Anak Diktator Filipina, Marcos Diperkirakan Terpilih Jadi Presiden
MANILA, SATUHARAPAN.COM-Dengan 94,23% suara dari daerah yang sudah dihitung, Ferdinand “Bongbong” Marcos Jr., satu-satunya putra mendiang diktator Filipina yang namanya sama, diperikirakan memenangi pemilihan presiden tahun 2022 di Filipina.
Ini adalah kemenangan bersejarah hampir empat dekade setelah orang Filipina mencopot keluarganya dari kekuasaan, mengakhiri kampanye yang dipoles dengan cara mengubur masa lalu, bersatu untuk persatuan, dan menghindari pengawasan.
Pada pukul 4:41 pagi hari Selasa, 10 Mei, hasil parsial dan tidak resmi dari server transparansi Komisi Pemilihan Umum menunjukkan Marcos Jr. memperoleh lebih dari 30 juta suara, menurut Rapller.com. Itu mewakili 58,86% dari total suara yang dilaporkan untuk semua kandidat presiden.
Ketika penghitungan suara mencapai 80% suara Marcos Jr (Bombom Marcos), mendapat 25,9 juta, jauh di depan penantang terdekatnya, Wakil Presiden saat ini, Leni Robredo, seorang pembela hak asasi manusia, yang memiliki 12,3 juta suara.
Pemenang pemilu akan menjabat pada 30 Juni untuk masa jabatan tunggal enam tahun sebagai pemimpin negara Asia Tenggara yang dilanda wabah dan penguncian COVID-19 selama dua tahun.
Presiden baru menghadapi masalah yang lebih menantang, termasuk kemiskinan dan pengangguran yang lebih dalam dan pemberontakan Muslim dan komunis selama beberapa dekade.

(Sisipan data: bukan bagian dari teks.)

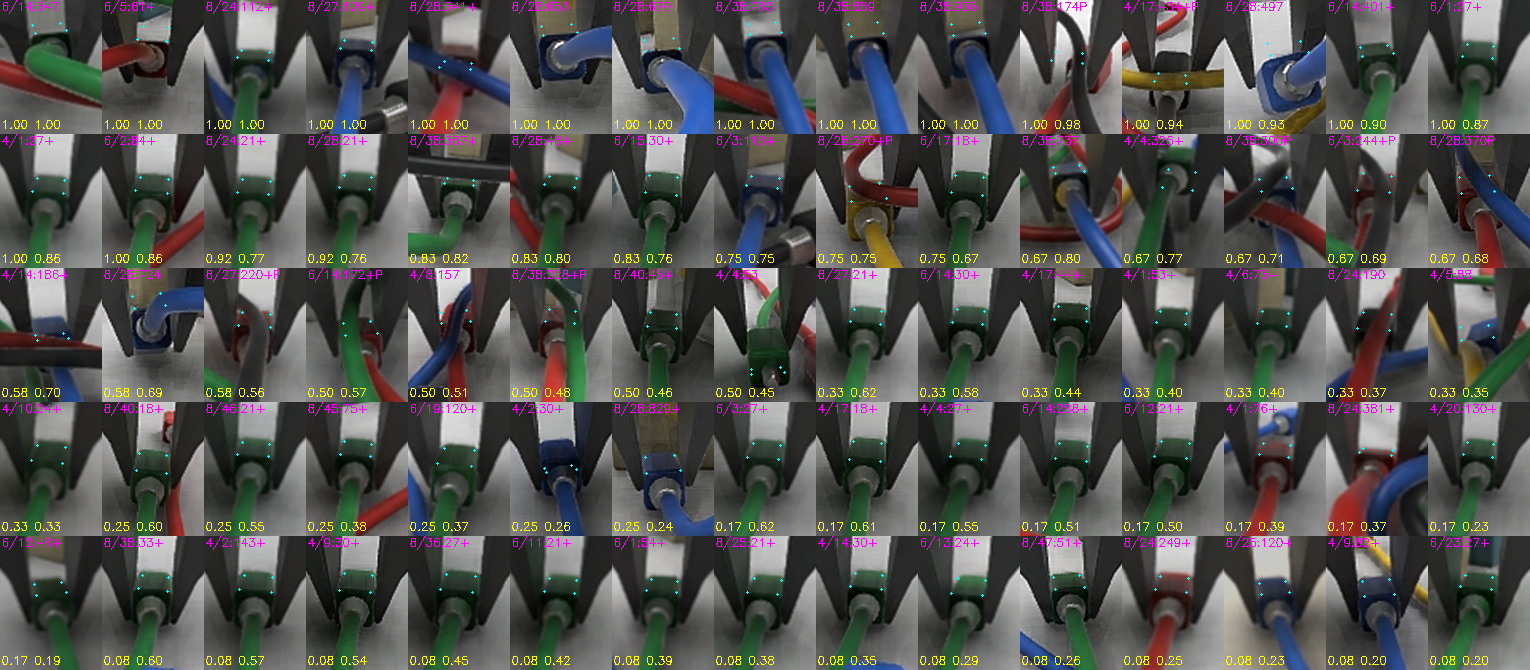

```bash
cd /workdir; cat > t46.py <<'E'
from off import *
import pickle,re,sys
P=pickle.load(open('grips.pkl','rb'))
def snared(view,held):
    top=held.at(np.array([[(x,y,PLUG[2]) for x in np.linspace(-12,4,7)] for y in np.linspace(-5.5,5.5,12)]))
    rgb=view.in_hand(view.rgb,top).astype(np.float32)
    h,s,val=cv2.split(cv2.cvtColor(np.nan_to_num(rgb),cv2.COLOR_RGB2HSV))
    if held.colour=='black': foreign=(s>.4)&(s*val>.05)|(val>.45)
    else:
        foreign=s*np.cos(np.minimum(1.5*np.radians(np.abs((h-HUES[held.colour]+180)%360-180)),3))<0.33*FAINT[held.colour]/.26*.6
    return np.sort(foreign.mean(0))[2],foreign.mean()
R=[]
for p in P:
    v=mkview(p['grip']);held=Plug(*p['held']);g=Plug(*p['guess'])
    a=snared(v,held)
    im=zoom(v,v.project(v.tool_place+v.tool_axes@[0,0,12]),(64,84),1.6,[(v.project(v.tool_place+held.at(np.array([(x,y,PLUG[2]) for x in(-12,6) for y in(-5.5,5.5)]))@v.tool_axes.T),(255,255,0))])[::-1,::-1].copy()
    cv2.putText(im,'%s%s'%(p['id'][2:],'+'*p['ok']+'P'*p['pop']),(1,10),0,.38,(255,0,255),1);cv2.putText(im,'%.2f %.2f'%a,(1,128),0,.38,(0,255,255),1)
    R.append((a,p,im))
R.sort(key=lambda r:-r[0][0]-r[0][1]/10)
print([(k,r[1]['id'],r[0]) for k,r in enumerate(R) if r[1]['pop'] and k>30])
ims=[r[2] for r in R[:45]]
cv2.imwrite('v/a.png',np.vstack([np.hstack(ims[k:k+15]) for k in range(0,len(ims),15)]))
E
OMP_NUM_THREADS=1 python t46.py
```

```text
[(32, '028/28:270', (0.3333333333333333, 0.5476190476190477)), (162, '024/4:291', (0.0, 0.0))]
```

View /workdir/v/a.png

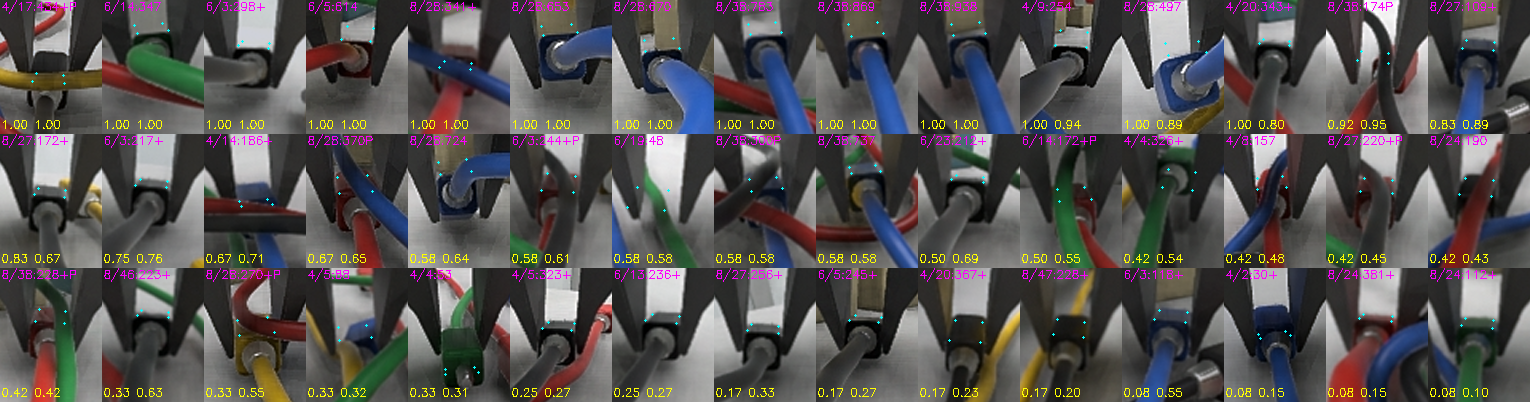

Presiden berikutnya juga kemungkinan akan mendengar tuntutan terhadap Presiden yang akan berhenti, Rodrigo Duterte, atas ribuan pembunuhan selama tindakan keras anti-narkobanya, kematian yang sudah diselidiki oleh Pengadilan Kriminal Internasional (ICC).
Putri Duterte, Walikota kota Davao, Sara Duterte, adalah pasangan wakil presiden Marcos Jr. dalam aliansi keturunan dua pemimpin otoriter. Kemitraan mereka telah menggabungkan kekuatan suara dari kubu politik utara dan selatan mereka, meningkatkan peluang mereka tetapi menambah kekhawatiran para aktivis hak asasi manusia.
Sara Duterte juga unggul dengan 25,8 juta suara untuk wakil presiden dalam penghitungan tidak resmi dari server Komisi Pemilihan Umum. Presiden dan wakil presiden dipilih secara terpisah di Filipina.
Sejarah Filipina Terulang?
“Sejarah mungkin terulang jika mereka menang,” kata Myles Sanchez, seorang pekerja hak asasi manusia berusia 42 tahun. “Mungkin akan ada pengulangan darurat militer dan pembunuhan narkoba yang terjadi di bawah orang tua mereka.”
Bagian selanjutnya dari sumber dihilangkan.